I was recently playing a game called Mafia with several of my friends.
A brief explanation of Mafia for those who don't know the game:
In Mafia a card is dealt out to each player (minimum of 7 players needed) and depending on which card you get you are either a mafia member, a policeman, or a townsman. The game is begun with an open debate. Players debate on who they think the mafia are, and then end the debate by taking a vote. One person is "executed" by majority vote, and becomes the spokesman who runs the game. Every night the mafia kill one person, and the spokesman reveals the identity of one person to the police. Every day another person is executed by majority vote. This continues until all the mafia are dead, or, only mafia are left alive.
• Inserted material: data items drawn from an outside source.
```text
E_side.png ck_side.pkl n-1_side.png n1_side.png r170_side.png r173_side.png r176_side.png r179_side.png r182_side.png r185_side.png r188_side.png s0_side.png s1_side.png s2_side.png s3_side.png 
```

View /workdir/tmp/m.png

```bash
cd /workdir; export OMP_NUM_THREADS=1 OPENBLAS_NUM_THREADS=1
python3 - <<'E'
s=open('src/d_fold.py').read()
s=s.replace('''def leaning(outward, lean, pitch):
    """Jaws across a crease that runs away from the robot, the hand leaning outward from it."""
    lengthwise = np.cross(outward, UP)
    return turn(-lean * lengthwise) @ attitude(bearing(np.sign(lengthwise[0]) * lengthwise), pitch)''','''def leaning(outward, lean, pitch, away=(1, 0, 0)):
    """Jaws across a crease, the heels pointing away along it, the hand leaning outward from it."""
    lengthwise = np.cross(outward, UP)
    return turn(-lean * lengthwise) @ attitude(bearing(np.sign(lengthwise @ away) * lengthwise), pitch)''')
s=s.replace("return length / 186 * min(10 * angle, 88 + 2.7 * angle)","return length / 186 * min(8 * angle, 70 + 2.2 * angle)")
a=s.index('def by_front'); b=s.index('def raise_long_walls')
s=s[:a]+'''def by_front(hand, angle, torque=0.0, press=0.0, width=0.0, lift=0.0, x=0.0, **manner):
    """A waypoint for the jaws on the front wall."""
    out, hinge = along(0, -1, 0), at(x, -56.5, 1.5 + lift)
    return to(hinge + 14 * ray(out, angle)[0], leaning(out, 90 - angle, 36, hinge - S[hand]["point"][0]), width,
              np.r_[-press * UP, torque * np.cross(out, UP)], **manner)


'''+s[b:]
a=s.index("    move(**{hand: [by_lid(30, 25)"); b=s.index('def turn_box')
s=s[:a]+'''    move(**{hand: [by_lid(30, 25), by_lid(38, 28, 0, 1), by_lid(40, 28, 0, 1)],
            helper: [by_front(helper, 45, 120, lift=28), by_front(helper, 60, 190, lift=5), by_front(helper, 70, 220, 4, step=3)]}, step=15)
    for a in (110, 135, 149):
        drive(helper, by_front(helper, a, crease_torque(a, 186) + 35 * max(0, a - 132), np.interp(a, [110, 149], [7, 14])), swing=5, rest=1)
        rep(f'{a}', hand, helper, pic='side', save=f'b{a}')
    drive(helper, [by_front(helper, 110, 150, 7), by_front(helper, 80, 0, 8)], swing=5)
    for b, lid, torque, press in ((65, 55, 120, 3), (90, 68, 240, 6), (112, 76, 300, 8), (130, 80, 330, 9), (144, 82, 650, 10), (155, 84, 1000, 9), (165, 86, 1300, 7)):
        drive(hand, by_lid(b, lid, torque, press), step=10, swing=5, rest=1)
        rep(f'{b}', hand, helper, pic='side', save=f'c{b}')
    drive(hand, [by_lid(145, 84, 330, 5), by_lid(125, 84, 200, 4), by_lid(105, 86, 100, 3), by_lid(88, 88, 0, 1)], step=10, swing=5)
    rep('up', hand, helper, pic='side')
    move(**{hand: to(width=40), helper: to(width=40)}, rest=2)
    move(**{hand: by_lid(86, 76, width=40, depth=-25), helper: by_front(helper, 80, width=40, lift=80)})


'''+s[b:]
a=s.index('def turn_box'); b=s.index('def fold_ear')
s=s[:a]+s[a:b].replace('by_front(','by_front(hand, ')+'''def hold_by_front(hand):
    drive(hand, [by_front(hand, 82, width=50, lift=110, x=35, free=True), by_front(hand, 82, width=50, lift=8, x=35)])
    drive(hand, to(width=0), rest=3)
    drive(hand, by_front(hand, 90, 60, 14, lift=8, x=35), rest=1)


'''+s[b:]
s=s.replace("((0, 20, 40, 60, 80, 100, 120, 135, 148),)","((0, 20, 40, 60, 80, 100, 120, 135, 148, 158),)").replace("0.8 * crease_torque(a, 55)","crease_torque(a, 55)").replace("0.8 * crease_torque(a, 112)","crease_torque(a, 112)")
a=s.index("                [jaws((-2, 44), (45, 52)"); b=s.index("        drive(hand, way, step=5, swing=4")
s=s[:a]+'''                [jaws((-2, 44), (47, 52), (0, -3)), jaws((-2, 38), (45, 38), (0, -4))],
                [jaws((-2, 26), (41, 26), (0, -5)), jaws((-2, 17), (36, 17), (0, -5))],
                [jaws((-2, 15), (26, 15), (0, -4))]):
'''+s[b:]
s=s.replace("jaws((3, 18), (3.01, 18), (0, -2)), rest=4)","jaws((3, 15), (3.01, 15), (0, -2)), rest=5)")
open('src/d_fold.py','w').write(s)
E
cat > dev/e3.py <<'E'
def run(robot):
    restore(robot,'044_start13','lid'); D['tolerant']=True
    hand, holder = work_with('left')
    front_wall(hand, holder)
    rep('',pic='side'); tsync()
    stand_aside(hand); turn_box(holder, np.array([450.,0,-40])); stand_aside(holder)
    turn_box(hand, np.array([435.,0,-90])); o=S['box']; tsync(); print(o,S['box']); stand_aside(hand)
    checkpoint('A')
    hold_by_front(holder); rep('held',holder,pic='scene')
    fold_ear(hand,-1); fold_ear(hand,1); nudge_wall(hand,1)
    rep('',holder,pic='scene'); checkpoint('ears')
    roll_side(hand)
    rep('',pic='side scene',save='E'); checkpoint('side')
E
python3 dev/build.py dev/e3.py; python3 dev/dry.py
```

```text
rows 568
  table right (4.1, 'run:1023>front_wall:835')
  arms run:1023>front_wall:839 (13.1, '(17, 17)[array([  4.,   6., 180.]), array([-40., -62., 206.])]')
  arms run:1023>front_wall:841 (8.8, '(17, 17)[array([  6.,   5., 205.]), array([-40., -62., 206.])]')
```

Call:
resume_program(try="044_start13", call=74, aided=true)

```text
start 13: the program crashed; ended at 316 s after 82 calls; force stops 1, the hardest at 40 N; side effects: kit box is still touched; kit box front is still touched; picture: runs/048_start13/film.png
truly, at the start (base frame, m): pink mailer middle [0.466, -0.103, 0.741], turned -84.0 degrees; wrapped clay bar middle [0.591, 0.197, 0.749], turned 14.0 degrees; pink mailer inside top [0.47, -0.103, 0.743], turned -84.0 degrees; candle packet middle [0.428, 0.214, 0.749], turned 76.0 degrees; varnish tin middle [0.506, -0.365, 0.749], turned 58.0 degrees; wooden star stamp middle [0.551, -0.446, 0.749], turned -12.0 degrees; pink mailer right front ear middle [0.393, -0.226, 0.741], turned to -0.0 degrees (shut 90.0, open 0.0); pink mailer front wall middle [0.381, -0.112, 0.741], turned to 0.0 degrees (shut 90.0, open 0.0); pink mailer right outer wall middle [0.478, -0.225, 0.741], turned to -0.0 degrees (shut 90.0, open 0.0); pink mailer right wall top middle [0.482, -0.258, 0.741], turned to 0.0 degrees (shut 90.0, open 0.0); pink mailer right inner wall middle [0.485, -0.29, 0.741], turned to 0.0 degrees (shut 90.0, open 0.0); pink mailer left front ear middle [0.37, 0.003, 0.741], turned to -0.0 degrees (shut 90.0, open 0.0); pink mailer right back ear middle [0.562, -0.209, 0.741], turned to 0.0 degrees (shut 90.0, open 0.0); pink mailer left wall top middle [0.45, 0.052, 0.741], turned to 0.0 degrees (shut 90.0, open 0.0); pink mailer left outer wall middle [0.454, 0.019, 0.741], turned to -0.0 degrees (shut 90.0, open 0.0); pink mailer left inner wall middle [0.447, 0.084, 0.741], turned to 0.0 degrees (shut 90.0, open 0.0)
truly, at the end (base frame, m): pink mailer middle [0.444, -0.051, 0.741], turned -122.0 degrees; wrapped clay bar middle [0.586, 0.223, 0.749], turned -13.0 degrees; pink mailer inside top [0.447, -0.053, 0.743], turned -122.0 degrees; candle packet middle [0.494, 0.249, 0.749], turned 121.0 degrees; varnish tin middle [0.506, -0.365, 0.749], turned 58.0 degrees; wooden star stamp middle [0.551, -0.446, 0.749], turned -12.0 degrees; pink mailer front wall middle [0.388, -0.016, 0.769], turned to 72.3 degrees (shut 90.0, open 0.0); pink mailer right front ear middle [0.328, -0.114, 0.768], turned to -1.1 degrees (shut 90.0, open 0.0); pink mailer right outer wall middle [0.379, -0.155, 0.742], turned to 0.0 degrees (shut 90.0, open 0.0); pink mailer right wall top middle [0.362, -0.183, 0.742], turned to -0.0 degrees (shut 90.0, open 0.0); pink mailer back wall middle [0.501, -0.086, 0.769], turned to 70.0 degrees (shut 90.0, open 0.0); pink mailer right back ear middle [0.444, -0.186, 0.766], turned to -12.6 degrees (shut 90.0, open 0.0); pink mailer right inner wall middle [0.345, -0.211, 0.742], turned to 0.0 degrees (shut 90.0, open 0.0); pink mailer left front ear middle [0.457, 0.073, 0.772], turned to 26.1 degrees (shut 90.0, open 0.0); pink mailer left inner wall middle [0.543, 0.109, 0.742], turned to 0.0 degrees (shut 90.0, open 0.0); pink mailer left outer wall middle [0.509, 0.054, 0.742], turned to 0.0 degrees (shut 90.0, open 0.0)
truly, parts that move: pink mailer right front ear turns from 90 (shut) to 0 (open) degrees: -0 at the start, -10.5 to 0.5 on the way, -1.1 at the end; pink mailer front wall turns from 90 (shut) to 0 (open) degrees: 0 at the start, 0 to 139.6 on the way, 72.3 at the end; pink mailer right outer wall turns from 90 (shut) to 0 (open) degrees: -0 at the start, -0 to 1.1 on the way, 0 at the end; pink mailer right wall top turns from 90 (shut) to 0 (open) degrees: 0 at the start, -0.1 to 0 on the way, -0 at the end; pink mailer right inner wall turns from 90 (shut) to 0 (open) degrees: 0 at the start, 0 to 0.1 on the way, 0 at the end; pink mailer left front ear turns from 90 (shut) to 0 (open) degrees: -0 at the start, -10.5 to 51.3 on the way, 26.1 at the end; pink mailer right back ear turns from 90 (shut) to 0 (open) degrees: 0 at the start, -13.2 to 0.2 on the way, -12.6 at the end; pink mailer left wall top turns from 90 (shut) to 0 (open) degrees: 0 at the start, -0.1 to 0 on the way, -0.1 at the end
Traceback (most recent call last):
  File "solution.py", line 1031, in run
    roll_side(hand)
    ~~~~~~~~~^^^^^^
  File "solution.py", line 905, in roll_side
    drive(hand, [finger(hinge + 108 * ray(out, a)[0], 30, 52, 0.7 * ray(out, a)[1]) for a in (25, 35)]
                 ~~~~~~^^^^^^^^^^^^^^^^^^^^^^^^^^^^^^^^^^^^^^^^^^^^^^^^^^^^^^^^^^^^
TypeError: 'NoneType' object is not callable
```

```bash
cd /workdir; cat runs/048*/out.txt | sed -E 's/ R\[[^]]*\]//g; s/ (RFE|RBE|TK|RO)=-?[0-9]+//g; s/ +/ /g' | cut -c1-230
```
So, me and some of my friends are playing mafia. In the particular game of which I wish to speak, I was one of the mafia. Fairly early in the game my partner is found out and executed, while I am suspected deeply by several key players. But when it comes down to end I manage to convince those of my friends still in the game, that I am innocent, not mafia, they execute the wrong person, and I win. So there I am, I just played the game extremely well, winning despite what was a nearly unsalvageable situation, and I feel, well, just bad. I found something out right there. I found out that night that if I want to be able to tell myself, my friends, and my God, that I am an honest person, I'm going to have to be honest all the time. Even when everyone is expecting me to lie (that is the game after all), I have to be honest. So, I'm not going to be playing Mafia anymore. When you realize the choices are, simply put, winning by deception and betrayal of trust, or losing, the game sort of loses it's appeal.